Aber sie merkte, wie unecht seine Stimme klang, wenn er log.
„Es ist kalt“, sagte sie und gähnte leise, „ich krieche unter die Decke. Gute Nacht.“
„Nacht“, antwortete er und noch: „ja, kalt ist es schon ganz schön.“
Dann war es still. Nach vielen Minuten hörte sie, dass er leise und vorsichtig kaute. Sie atmete absichtlich tief und regelmäßig, damit er nicht merken sollte, dass sie noch wach war. Aber sein Kauen war so regelmäßig, dass sie davon langsam einschlief.

Als er am nächsten Abend nach Hause kam, schob sie ihm vier Scheiben Brot hin. Sonst hatte er immer nur drei essen können.
„Du kannst ruhig vier essen“, sagte sie und ging von der Lampe weg. „Ich kann dieses Brot nicht so recht vertragen. Iss du man eine mehr. Ich vertrag es nicht so gut.“
Sie sah, wie er sich tief über den Teller beugte. Er sah nicht auf. In diesem Augenblick tat er ihr leid.
„Du kannst doch nicht nur zwei Scheiben essen“, sagte er auf seinem Teller. „
Doch. Abends vertrag ich das Brot nicht gut. Iss man. Iss man.“
Erst nach einer Weile setzte sie sich unter die Lampe an den Tisch.

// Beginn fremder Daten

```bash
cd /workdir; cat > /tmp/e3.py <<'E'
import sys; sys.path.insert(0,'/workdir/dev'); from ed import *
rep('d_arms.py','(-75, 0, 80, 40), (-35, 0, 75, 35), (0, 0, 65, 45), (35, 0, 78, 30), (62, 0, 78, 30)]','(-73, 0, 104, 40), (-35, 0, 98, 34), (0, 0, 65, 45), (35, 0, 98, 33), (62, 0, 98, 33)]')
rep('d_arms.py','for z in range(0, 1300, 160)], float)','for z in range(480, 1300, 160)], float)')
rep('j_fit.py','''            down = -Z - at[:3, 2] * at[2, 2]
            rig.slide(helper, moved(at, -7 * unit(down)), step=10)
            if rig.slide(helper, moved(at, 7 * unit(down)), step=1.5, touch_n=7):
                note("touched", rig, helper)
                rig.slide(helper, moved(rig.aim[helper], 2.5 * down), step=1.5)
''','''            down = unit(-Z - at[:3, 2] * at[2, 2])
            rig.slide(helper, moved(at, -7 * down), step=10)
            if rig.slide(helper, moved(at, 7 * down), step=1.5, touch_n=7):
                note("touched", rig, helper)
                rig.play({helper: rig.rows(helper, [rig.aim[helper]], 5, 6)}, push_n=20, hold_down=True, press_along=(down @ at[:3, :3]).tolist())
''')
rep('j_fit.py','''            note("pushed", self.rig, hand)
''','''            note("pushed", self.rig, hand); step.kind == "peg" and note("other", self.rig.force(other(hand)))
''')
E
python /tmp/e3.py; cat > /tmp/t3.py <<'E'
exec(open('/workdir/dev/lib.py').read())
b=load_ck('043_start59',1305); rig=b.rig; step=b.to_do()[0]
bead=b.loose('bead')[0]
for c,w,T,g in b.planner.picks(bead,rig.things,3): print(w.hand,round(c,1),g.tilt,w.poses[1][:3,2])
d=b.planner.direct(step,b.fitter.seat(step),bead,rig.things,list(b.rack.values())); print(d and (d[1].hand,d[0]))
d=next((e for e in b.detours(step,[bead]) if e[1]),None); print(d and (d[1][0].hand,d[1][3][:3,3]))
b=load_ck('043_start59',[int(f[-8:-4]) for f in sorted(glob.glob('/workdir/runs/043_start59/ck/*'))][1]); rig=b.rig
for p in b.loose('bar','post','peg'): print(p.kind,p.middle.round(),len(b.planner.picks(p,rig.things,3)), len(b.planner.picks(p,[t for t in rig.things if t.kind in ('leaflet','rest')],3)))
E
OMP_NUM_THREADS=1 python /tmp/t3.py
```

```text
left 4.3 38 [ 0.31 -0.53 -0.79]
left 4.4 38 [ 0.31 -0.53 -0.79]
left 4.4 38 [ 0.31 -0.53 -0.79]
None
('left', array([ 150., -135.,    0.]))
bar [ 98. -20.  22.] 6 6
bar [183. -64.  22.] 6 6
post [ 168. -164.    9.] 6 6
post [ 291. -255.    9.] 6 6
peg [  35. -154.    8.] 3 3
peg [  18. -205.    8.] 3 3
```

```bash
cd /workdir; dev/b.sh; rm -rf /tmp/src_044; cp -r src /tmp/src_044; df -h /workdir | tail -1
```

aus: Wolfgang Borchert: Das Gesamtwerk. Hamburg (Rowohlt) 1949.

(Nach)Kriegsgeschichten und ihre Verfilmungen im Unterricht

Das Brot als das Symbol für Leben hat eine wichtige Funktion in allen drei Texten. In dieser ersten Geschichte steht es zwar zunächst im Mittelpunkt des Geschehens, das eigentliche Thema ist jedoch die Beziehung der beiden alten Leute.